Łowcy relikwii (Komiks) - recenzja

Łowcy relikwii

Okładki komiksów potrafią być zwodnicze. Przekonałem się o tym, śledząc przygody trójki awanturników, których swoją drogą zupełnie inaczej sobie wyobrażałem. Na okładce prezentują się niczym zgrana i przebojowa drużyna, przed którą nie ma rzeczy niemożliwych, a jak jest naprawdę? Możecie nieźle się  zaskoczyć, jako że recenzowana pozycja w błyskotliwy sposób łamie schematy, dzięki czemu jeszcze bardziej polubiłem to osobliwe trio.
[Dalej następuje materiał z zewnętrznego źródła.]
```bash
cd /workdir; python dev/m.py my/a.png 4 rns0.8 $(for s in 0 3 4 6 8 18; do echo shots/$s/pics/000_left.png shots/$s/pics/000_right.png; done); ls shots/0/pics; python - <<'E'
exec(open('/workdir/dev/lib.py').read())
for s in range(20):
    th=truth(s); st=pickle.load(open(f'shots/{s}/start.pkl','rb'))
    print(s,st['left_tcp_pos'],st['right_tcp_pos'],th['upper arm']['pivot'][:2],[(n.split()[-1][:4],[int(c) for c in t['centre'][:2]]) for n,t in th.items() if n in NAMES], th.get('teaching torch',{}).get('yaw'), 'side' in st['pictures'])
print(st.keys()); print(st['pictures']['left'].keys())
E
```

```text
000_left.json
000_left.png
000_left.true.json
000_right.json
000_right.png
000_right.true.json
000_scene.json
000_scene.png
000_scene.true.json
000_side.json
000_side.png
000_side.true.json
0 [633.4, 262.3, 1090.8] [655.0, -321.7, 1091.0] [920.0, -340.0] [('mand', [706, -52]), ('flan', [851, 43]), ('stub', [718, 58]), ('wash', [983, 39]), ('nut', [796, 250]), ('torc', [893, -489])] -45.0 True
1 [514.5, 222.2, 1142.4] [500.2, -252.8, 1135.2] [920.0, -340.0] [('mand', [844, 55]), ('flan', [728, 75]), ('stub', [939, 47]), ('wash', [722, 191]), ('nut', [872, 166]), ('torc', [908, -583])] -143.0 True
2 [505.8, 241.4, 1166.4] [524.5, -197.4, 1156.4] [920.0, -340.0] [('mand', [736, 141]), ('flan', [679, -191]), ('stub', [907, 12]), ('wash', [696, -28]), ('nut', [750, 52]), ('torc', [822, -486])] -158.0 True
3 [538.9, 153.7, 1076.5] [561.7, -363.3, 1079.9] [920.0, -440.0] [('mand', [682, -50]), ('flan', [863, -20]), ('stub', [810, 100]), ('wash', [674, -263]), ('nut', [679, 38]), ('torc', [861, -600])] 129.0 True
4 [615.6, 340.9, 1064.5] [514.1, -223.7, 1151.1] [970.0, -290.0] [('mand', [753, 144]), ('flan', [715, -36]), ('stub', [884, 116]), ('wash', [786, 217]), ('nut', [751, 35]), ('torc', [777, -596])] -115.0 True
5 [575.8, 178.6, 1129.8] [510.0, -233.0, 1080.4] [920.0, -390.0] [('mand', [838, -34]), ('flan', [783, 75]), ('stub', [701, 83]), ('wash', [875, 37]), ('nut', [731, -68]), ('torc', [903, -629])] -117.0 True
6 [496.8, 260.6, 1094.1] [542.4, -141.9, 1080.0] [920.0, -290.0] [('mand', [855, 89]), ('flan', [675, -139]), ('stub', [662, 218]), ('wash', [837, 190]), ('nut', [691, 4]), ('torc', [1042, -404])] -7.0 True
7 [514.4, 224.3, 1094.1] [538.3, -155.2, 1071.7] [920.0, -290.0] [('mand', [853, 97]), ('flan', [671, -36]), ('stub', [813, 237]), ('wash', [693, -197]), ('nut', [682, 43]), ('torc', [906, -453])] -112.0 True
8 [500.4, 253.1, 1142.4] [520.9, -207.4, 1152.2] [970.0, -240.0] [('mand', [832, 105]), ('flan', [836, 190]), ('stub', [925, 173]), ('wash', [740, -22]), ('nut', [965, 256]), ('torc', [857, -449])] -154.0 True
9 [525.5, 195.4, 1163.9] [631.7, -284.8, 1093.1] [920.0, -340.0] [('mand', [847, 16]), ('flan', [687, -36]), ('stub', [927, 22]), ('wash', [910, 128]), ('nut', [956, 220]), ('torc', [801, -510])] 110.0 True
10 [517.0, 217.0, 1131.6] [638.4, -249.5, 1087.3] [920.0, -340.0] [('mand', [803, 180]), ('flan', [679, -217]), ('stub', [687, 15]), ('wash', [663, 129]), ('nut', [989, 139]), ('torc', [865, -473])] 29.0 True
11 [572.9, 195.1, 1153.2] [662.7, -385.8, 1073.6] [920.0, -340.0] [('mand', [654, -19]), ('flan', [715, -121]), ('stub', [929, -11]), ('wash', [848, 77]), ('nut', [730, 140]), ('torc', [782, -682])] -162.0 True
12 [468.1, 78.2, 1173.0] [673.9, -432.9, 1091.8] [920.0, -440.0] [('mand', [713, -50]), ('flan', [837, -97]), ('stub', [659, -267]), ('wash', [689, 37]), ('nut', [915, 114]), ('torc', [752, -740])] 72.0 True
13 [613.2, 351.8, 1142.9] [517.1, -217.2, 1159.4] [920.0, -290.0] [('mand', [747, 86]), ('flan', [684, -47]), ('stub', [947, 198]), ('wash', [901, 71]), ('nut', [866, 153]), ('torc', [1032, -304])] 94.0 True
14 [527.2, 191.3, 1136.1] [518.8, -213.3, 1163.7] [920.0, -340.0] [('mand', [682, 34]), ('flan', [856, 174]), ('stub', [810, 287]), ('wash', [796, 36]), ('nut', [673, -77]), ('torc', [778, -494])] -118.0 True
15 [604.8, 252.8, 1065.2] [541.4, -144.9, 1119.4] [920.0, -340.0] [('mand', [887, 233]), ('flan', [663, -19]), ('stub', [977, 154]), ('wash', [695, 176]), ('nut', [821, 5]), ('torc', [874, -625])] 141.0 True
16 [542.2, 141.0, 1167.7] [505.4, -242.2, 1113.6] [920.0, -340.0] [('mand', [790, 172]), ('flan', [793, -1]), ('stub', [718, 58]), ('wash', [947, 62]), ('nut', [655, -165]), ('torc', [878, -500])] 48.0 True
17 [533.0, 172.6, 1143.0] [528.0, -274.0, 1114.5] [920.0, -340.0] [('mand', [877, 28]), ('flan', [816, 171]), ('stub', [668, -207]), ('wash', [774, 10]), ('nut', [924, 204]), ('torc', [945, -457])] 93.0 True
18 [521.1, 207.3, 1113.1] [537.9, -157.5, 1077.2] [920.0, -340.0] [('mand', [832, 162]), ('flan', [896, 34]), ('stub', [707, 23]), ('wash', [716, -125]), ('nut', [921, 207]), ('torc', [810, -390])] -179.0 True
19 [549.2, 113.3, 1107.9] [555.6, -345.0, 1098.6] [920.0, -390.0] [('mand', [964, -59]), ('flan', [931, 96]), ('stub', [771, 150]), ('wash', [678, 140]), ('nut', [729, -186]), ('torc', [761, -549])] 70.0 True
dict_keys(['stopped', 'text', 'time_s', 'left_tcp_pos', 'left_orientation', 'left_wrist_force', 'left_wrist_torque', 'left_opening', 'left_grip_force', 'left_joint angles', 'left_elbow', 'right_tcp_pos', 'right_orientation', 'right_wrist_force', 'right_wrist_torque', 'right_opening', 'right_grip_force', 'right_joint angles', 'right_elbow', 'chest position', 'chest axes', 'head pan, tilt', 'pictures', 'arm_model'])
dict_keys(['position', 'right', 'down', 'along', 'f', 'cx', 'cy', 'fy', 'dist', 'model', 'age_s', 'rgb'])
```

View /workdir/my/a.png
Pamięć o dawnych wierzeniach i religiach pozostaje wciąż żywa, nawet wtedy, gdy galaktyką władają żelazną ręką cztery istoty boskie. Charon, Eris, Jowisz i Wenus próbują narzucić nowy porządek, a buntowników surowo ukarać. W takich realiach poznajemy głównych bohaterów, którzy na wojnie religijnej robią interes w myśl zasady - gdzie dwóch się bije, tam trzeci korzysta. Zamożni kolekcjonerzy gotowi są zapłacić zawrotne sumy za pozostałości po dawnych kultach. Artefakty za czasów ich panowania rozsiane są po całej galaktyce, a tytułowi łowcy relikwii specjalizują się w ich odnajdywaniu. Tym razem otrzymują zlecenie od tajemniczego klienta poszukującego niezwykle cennego reliktu. Wizja zbicia ogromnej fortuny sprawa, że nie zastanawiają się zbyt długo i podejmują wyzwanie, ale jak pewnie się domyślacie tam, gdzie w grę wchodzi duża kasa, tam zaczynają się kłopoty.
 
Łowcy relikwii - bohaterowie natknęli się na patrol Boskich Legionów.
Xia prawie nigdy nie rozstaje się z butelką swojego ulubionego trunku - podobno w obliczu trudnych decyzji alkohol pomaga jej wyjść cało z opresji.
 
Łowcy relikwii wpisują się w kanon rozrywkowego science fiction nafaszerowanego akcją i prostymi, naturalnymi dialogami czyniącymi całość niezwykle lekką i przyjemną w odbiorze. Chociaż motyw z galaktycznymi łowcami może wydawać się oklepany, to główni bohaterowie przełamują schematy swoją przewrotnością i oryginalnością. Pyskata i atrakcyjna Xia prawie nigdy nie rozstaje się ze swoją butelką niewiadomego pochodzenia trunku. Uwielbia ryzyko, a pilotowanie statku „pod wpływem” jest tym, co poza seksem najbardziej ją kręci. O wiele rozsądny i opanowany jest jej mały, tajemniczy towarzysz Mercur skrywający twarz pod maską co swoją drogą wiąże się z twistem fabularnym. Do tego osobliwego duetu w pewnym momencie dołącza Vitellius, który przeszedł na drugą stronę barykady. Ten ostatni na pierwszy rzut oka sprawia wrażenie twardziela z cygarem, ale rzeczywistość szybko go weryfikuje – przy gwałtownych manewrach Xii daje znać o sobie jego słaby żołądek, a niewygodna przeszłość wplątuje łowców relikwii w coraz większe tarapaty.
 
Łowcy relikwii - bohaterowie w końcu docierają do jaskini, w której ukryta jest cenna relikwia.
Ilustracje utrzymane w pastelowej kolorystyce działają na wyobraźnię, a wielki format albumu podkreśla ich widowiskowość.
 
Jeśli lubicie komiksy z soczystą akcją na pierwszym planie, w których nie brak podróży międzyplanetarnych, pościgów i kosmicznych, epickich starć to powinniście dać tej pozycji szansę. Dużo się tutaj dzieje, a wydarzenia zmieniają się jak w kalejdoskopie. Przewijający się motyw wojny religijnej jest o tyle ciekawy, że można w nim odnaleźć wiele analogii do naszego świata. Walka o wpływy, manipulacja i w konsekwencji doprowadzenie do rządów opartych na terrorze i kłamstwie – Łowcy relikwii ukazują tragiczną wizję uniwersum, w którym pewne rzeczy wymknęły się spod kontroli.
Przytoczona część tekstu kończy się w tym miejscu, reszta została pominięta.